Dr. Bose made a lasting impression in the classroom as well as in his company. His popular course on acoustics was as much about life as about electronics, said Alan V. Oppenheim, an M.I.T. engineering professor and a longtime colleague.
“He talked not only about acoustics but about philosophy, personal behavior, what is important in life. He was somebody with extraordinary standards,” Professor Oppenheim said.
Dr. William R. Brody, head of the Salk Institute in the La Jolla neighborhood of San Diego, was a student in Dr. Bose’s class in 1962. He told Popular Science: “His class gave me the courage to tackle high-risk problems and equipped me with the problem-solving skills I needed to be successful in several careers. Amar Bose taught me how to think.”
Amar Gopal Bose was born on Nov. 2, 1929, in Philadelphia. His father, Noni Gopal Bose, was a Bengali freedom fighter who was studying physics at Calcutta University when he was arrested and imprisoned for his opposition to British rule in India. He escaped and fled to the United States in 1920, where he married an American schoolteacher.

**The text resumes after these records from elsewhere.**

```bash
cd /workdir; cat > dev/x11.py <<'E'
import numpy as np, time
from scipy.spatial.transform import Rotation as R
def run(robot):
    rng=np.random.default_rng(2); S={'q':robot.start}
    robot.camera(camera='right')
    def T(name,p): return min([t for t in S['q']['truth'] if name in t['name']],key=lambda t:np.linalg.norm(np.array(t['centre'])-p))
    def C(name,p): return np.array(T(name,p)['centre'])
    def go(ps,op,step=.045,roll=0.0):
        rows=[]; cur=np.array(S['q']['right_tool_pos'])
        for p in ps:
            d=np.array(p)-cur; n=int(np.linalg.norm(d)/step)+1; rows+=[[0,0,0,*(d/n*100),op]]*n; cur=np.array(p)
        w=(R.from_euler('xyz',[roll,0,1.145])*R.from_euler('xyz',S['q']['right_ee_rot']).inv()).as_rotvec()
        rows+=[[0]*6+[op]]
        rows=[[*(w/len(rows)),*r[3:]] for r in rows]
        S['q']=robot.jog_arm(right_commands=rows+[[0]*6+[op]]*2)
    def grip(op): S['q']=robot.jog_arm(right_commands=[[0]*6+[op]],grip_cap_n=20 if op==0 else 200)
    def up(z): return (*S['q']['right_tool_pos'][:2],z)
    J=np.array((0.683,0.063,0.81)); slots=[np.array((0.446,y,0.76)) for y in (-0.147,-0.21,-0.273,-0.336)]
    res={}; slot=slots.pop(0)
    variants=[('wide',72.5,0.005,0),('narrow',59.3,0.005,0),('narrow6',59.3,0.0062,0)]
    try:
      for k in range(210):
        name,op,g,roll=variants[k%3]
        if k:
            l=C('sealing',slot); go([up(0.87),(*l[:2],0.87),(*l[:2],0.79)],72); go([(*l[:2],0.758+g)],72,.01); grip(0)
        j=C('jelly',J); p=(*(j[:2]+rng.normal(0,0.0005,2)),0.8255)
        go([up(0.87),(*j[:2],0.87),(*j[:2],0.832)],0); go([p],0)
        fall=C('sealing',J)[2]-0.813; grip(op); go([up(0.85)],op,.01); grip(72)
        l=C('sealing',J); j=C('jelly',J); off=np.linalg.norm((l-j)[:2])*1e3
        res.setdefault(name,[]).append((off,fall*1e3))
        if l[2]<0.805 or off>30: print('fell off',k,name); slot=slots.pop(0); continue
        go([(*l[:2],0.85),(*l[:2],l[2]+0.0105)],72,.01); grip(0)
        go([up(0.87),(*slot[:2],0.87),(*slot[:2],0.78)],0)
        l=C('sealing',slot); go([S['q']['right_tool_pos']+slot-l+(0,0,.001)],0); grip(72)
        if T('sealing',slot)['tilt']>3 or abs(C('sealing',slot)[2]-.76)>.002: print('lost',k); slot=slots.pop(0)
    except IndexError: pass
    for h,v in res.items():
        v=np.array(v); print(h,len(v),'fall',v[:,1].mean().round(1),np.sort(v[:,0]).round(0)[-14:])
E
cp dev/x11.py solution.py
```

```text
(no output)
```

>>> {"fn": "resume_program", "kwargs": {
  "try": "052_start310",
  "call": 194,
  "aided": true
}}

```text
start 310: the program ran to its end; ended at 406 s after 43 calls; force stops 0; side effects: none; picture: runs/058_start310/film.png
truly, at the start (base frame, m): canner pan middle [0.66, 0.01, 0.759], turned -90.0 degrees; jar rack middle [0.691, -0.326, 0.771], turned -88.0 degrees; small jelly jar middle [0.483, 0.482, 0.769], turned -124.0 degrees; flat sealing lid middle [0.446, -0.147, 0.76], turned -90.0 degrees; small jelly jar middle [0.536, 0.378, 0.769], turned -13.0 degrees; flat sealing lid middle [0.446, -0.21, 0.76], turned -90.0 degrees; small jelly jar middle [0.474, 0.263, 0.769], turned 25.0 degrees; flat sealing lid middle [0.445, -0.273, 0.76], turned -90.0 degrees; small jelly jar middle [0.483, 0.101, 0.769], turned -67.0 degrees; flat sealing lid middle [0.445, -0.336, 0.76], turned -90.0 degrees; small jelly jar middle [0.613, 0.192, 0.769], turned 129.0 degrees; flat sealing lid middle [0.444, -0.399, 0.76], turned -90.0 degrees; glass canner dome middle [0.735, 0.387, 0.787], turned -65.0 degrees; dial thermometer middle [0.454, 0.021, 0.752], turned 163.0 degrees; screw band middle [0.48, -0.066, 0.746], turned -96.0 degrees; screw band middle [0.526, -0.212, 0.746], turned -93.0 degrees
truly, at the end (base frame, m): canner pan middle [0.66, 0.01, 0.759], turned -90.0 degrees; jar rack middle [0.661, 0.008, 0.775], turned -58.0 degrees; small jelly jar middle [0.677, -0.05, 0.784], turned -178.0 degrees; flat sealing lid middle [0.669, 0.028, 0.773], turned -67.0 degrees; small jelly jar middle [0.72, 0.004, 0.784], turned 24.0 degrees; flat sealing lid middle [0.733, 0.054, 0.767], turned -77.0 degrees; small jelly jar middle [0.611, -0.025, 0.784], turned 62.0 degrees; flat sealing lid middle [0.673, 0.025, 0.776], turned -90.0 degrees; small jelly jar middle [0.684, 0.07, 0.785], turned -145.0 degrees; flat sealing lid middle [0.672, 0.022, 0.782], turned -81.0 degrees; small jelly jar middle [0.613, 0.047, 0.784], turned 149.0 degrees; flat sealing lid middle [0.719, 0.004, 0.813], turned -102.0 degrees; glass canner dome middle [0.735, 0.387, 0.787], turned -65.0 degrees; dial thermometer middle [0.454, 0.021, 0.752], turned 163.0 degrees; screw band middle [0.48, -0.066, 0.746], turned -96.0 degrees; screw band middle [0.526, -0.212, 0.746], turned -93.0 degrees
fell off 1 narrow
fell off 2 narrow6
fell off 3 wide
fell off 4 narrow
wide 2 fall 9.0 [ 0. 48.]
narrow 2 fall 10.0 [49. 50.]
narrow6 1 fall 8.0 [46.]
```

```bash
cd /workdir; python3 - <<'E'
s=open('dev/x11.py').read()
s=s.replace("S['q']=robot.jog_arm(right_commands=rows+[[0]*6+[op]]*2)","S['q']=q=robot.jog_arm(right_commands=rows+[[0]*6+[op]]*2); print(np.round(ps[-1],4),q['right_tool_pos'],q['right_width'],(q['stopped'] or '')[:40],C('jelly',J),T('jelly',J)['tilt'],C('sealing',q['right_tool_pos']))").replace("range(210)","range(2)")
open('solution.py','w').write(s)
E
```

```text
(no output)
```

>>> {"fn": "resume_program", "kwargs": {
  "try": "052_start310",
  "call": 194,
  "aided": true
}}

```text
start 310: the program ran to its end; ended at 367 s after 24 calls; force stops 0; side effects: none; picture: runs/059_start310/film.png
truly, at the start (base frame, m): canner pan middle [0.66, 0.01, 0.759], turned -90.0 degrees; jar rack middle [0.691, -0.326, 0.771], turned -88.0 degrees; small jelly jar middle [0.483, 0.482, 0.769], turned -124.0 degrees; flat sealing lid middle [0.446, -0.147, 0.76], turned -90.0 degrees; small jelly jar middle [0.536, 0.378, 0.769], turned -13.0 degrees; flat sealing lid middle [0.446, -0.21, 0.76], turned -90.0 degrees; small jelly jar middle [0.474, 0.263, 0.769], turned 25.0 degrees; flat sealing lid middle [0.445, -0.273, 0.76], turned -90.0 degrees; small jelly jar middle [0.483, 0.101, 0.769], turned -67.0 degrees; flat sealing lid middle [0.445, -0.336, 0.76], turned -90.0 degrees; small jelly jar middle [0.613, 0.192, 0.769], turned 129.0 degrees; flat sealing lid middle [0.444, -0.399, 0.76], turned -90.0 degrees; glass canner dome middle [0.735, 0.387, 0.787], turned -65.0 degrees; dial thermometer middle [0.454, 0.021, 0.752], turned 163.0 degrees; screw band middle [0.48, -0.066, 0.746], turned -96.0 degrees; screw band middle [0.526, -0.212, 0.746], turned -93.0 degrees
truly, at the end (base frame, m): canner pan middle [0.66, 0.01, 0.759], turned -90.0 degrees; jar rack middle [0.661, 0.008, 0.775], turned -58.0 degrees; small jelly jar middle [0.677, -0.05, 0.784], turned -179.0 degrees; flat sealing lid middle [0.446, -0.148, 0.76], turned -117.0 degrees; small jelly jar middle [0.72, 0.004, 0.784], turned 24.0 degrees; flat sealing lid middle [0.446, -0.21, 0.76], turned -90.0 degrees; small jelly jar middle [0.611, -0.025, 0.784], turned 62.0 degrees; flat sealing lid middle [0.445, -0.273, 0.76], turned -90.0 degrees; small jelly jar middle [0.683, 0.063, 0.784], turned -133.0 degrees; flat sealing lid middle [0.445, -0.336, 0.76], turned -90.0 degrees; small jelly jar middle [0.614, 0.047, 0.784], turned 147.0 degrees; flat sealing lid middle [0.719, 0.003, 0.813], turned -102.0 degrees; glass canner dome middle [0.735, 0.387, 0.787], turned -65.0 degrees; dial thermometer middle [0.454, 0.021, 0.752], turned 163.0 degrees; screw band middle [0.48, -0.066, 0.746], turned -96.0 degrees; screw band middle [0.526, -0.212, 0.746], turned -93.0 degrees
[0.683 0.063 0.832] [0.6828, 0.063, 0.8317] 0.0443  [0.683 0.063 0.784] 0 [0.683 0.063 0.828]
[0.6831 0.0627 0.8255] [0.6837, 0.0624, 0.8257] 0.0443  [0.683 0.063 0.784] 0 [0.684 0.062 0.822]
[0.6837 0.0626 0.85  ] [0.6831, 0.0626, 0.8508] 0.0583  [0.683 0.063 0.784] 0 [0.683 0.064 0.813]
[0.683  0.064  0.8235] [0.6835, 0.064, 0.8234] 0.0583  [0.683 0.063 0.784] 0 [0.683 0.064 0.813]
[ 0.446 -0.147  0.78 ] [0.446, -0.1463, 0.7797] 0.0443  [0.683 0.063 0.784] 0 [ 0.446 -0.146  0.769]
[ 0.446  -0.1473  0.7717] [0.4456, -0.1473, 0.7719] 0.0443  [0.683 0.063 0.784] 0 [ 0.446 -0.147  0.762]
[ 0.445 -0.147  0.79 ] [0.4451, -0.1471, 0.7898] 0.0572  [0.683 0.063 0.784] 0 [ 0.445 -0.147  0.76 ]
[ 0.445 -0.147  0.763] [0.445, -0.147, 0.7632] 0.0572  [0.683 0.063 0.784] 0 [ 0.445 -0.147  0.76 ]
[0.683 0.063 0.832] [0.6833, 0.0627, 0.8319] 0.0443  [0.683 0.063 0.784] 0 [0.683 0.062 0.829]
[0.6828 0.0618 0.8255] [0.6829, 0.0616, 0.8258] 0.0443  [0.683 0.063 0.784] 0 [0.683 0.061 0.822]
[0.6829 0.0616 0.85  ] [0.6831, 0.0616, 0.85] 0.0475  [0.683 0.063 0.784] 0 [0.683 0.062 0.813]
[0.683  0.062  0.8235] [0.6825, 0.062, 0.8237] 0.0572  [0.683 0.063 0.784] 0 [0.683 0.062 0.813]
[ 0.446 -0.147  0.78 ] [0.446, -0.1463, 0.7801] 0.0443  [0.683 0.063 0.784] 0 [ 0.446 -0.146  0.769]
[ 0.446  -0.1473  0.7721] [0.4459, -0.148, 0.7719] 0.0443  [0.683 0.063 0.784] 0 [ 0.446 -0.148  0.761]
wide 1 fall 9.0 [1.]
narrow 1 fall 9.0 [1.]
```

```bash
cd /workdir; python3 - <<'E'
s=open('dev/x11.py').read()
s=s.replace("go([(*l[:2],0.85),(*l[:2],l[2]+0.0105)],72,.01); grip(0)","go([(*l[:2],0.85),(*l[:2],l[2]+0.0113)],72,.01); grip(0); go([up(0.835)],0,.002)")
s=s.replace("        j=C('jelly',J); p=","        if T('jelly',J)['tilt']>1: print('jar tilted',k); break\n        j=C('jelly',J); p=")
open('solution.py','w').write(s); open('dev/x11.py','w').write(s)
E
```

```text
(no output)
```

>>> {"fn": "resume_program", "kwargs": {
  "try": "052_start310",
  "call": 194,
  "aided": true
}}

At age 13, Dr. Bose began repairing radio sets for pocket money for repair shops in Philadelphia. During World War II, when his father’s import business struggled, Dr. Bose’s electronics repairs helped support the family. After graduating from high school, Dr. Bose was admitted to M.I.T. in 1947, where he studied under the mathematician Norbert Wiener, along with Dr. Lee.
An avid badminton player and swimmer, Dr. Bose spent several weeks each year at his vacation home in Hawaii.
Dr. Bose and his ex-wife, Prema, had two children, Vanu, now the head of his own company, Vanu Inc. in Cambridge, Mass., and Maya Bose, who survive him, as does his second wife, Ursula, and one grandchild.